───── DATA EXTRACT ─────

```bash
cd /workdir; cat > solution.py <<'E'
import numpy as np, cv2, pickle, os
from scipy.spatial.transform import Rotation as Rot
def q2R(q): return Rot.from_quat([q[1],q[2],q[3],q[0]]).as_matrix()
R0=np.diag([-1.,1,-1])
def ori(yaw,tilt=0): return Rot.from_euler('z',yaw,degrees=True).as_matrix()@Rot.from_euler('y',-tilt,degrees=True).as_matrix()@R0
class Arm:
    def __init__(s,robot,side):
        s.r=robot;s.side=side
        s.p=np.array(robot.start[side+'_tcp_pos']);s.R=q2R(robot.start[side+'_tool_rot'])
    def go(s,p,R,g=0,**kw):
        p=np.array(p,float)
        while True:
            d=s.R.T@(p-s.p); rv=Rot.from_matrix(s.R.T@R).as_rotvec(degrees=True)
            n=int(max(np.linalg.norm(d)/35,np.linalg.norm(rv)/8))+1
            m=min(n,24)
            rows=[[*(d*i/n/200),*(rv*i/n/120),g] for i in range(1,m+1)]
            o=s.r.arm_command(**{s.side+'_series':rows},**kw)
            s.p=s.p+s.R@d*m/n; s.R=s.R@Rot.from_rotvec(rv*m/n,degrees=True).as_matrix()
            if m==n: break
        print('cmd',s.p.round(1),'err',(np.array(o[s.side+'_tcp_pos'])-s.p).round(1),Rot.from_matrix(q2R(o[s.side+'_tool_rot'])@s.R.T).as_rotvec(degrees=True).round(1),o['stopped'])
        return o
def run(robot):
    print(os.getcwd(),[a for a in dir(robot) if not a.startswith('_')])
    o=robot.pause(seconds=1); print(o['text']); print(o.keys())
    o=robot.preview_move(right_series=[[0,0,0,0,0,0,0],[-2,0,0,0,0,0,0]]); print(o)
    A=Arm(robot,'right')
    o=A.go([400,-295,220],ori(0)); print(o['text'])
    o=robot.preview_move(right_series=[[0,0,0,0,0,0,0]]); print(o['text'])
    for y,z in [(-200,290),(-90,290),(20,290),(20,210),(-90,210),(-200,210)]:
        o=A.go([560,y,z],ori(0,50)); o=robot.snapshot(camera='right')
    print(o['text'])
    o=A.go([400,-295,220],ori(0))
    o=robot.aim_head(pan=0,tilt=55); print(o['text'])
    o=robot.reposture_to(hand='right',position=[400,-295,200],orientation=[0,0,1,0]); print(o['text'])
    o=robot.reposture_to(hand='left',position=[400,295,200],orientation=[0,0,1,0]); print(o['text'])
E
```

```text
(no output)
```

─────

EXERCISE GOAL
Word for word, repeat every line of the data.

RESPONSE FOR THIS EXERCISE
```bash
cd /workdir; cat > solution.py <<'E'
import numpy as np, cv2, pickle, os
from scipy.spatial.transform import Rotation as Rot
def q2R(q): return Rot.from_quat([q[1],q[2],q[3],q[0]]).as_matrix()
R0=np.diag([-1.,1,-1])
def ori(yaw,tilt=0): return Rot.from_euler('z',yaw,degrees=True).as_matrix()@Rot.from_euler('y',-tilt,degrees=True).as_matrix()@R0
class Arm:
    def __init__(s,robot,side):
        s.r=robot;s.side=side
        s.p=np.array(robot.start[side+'_tcp_pos']);s.R=q2R(robot.start[side+'_tool_rot'])
    def go(s,p,R,g=0,**kw):
        p=np.array(p,float)
        while True:
            d=s.R.T@(p-s.p); rv=Rot.from_matrix(s.R.T@R).as_rotvec(degrees=True)
            n=int(max(np.linalg.norm(d)/35,np.linalg.norm(rv)/8))+1
            m=min(n,24)
            rows=[[*(d*i/n/200),*(rv*i/n/120),g] for i in range(1,m+1)]
            o=s.r.arm_command(**{s.side+'_series':rows},**kw)
            s.p=s.p+s.R@d*m/n; s.R=s.R@Rot.from_rotvec(rv*m/n,degrees=True).as_matrix()
            if m==n: break
        print('cmd',s.p.round(1),'err',(np.array(o[s.side+'_tcp_pos'])-s.p).round(1),Rot.from_matrix(q2R(o[s.side+'_tool_rot'])@s.R.T).as_rotvec(degrees=True).round(1),o['stopped'])
        return o
def run(robot):
    print(os.getcwd(),[a for a in dir(robot) if not a.startswith('_')])
    o=robot.pause(seconds=1); print(o['text']); print(o.keys())
    o=robot.preview_move(right_series=[[0,0,0,0,0,0,0],[-2,0,0,0,0,0,0]]); print(o)
    A=Arm(robot,'right')
    o=A.go([400,-295,220],ori(0)); print(o['text'])
    o=robot.preview_move(right_series=[[0,0,0,0,0,0,0]]); print(o['text'])
    for y,z in [(-200,290),(-90,290),(20,290),(20,210),(-90,210),(-200,210)]:
        o=A.go([560,y,z],ori(0,50)); o=robot.snapshot(camera='right')
    print(o['text'])
    o=A.go([400,-295,220],ori(0))
    o=robot.aim_head(pan=0,tilt=55); print(o['text'])
    o=robot.reposture_to(hand='right',position=[400,-295,200],orientation=[0,0,1,0]); print(o['text'])
    o=robot.reposture_to(hand='left',position=[400,295,200],orientation=[0,0,1,0]); print(o['text'])
E
```

```text
(no output)
```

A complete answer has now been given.